Se faire une toile à l'Ehpad

Se faire une toile à l'Ehpad

21 mars 2019
Cinéma
Le Bossu d'André Hunebelle
Le Bossu d'André Hunebelle 1959 Gaumont, collections Cinémathèque de Toulouse

Personnes âgées dépendantes, détenus, scolaires défavorisés, patients… Le CNC œuvre pour que les publics parfois éloignés de la culture puissent avoir accès au cinéma. Petit reportage dans un établissement d’hébergement pour personnes âgées dépendantes (Ehpad) où est organisée une projection de film.


Un Ehpad quelque part dans les Yvelines. Tout le monde est installé dans la grande salle où Carl s'apprête à lancer la séance. Après des études de Master Cinéma, celui-ci effectue un service civique au CNC (un engagement volontaire pour les jeunes de 16 à 25 ans, d’une durée de six à douze mois). Vite assimilé à la Direction du Patrimoine, il est chargé des projets favorisant le lien social et intergénérationnel par le biais du cinéma, notamment à destination des hommes et femmes vivant en établissements d’hébergement pour personnes âgées dépendantes (Ehpad), ce public qu'on dit « empêché ». Carl propose, prépare et anime ces actions en collaboration avec les animateurs sur place.

Aujourd’hui, c’est Le Bossu (André Hunnebelle, 1959) parce qu’il « passe très bien grâce à sa dimension visuelle, très prenante pour un public âgé : les couleurs, les costumes, les poursuites à cheval. Les deux comédiens, Jean Marais et Bourvil, permettent d’évoquer leur carrière, donc d’autres films (…) et de parler parfois technique et esthétique, voire trucages », nous rapporte Carl qui, après quelques séances, cerne le public et a choisi de mêler sa présentation avec une part d’animation plus ludique et légère. Cela lui permet de faciliter l’interaction avec les spectateurs et donne à sa présentation un aspect plus détendu. Ce peut être un jeu sur les comédiens, une discussion sur les cascades du film…La présentation terminée, le film est lancé. Carl compte et observe les présents, car certains quittent la salle en cours de séance et motivent leur départ. Carl est attentif et l’aide de l’animateur de l’ehpad est parfois nécessaire, par exemple pour augmenter le son.

Riche en cinéma français classique ou populaire, avec des acteurs de premier plan et des seconds rôles, le CNC est à même de répondre à la demande de films du public des ehpad. Son vivier d’œuvres en noir et blanc complète la programmation plus traditionnelle menée par les animateurs, qui puisent dans des catalogues plus grand public.

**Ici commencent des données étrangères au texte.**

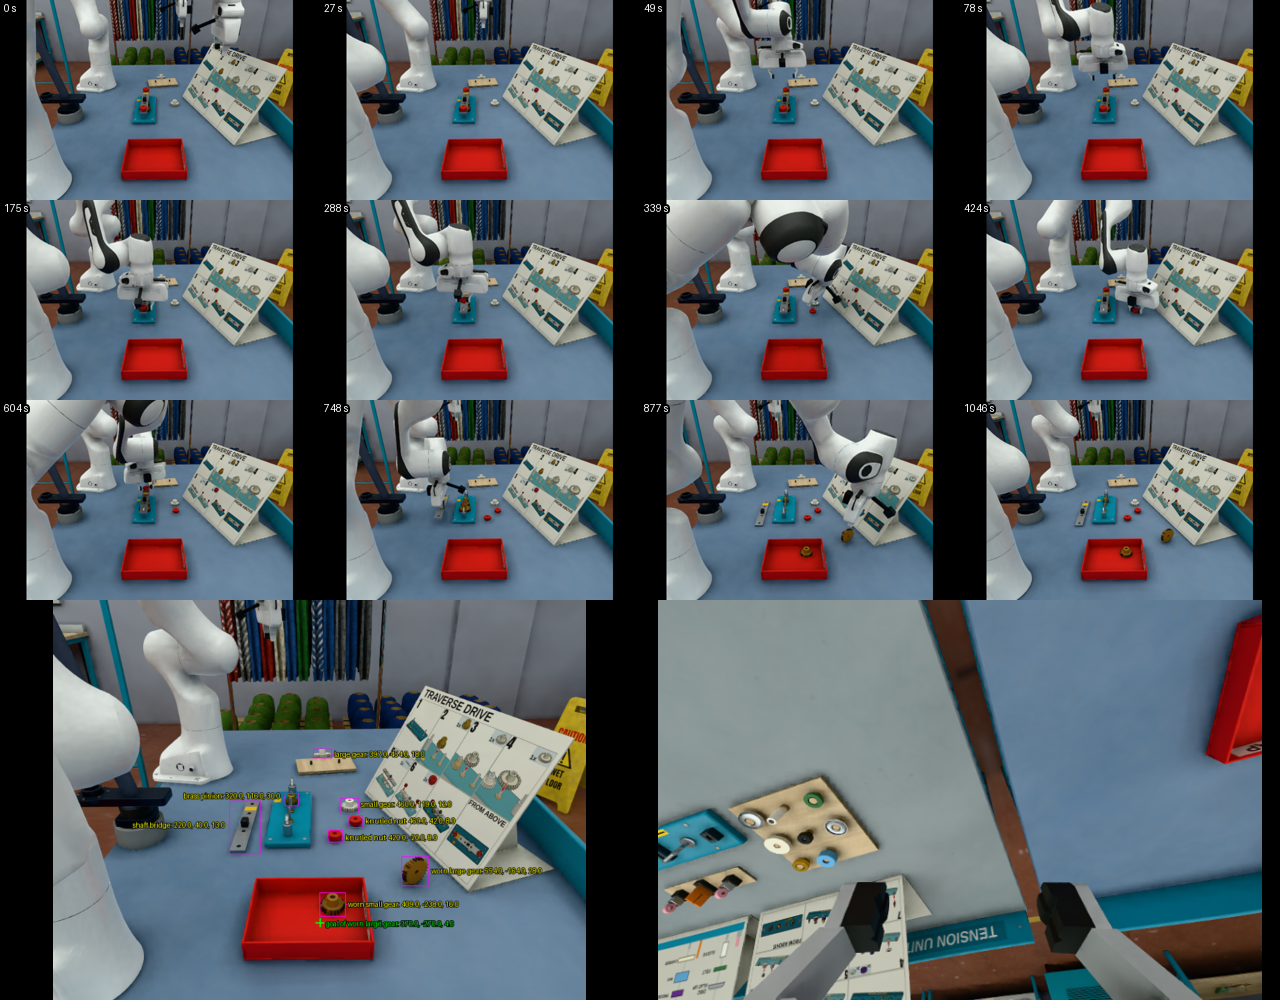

Un travail de préparation et de sélection des films est indispensable pour assurer la réussite de la séance : le film ne doit pas aller trop vite afin de ne pas perdre les spectateurs, mais il ne doit pas non plus être trop lent pour ne pas les endormir. Il est judicieux de bannir les films présentant trop de longueurs. On doit aussi éviter un film à la narration trop touffue et privilégier une progression linéaire de l’intrigue. Le film choral, le film à flash-back, le film trop halluciné sont donc écartés… Il faut rester dans des films aux intrigues simples. La dimension visuelle est très importante : un film comique ou burlesque jouant sur des gags spectaculaires sera le bienvenu. Ensuite, il faut travailler sur la mémoire pour engager le débat, proposer parfois un jeu en lien avec le film afin d'amener les résidents sur leurs mémoires communes. Carl : « Une fois le film terminé, nous reprenons notre place devant l’écran afin d’écouter les réactions des résidents et de discuter avec eux. Mais nous discutons souvent individuellement avec les personnes manifestant une envie de réagir, d’autant qu’ils sont fatigués après la projection . Il faut en permanence s’adapter au public, l’animer, le réveiller, le recadrer si besoin en tenant compte de son état ».

Pour le mois prochain, Carl a choisi Copie Conforme (Jean Dréville, 1947) : « C ’est une comédie des années 1950 qui repose en grande partie sur le quiproquo car Louis Jouvet y joue deux personnages. La structure simple et classique, la légèreté et l’humour rendent accessible un film dans lequel le dialogue a une importance capitale. Par le biais de Jouvet, nous pouvons jouer sur les souvenirs des spectateurs, d’une période du cinéma français, parler théâtre, et même faire un quizz sur les sosies au cinéma. Nous arrivons ainsi à créer du lien et à mobiliser les personnes âgées pour les rendre plus attentives au débat ».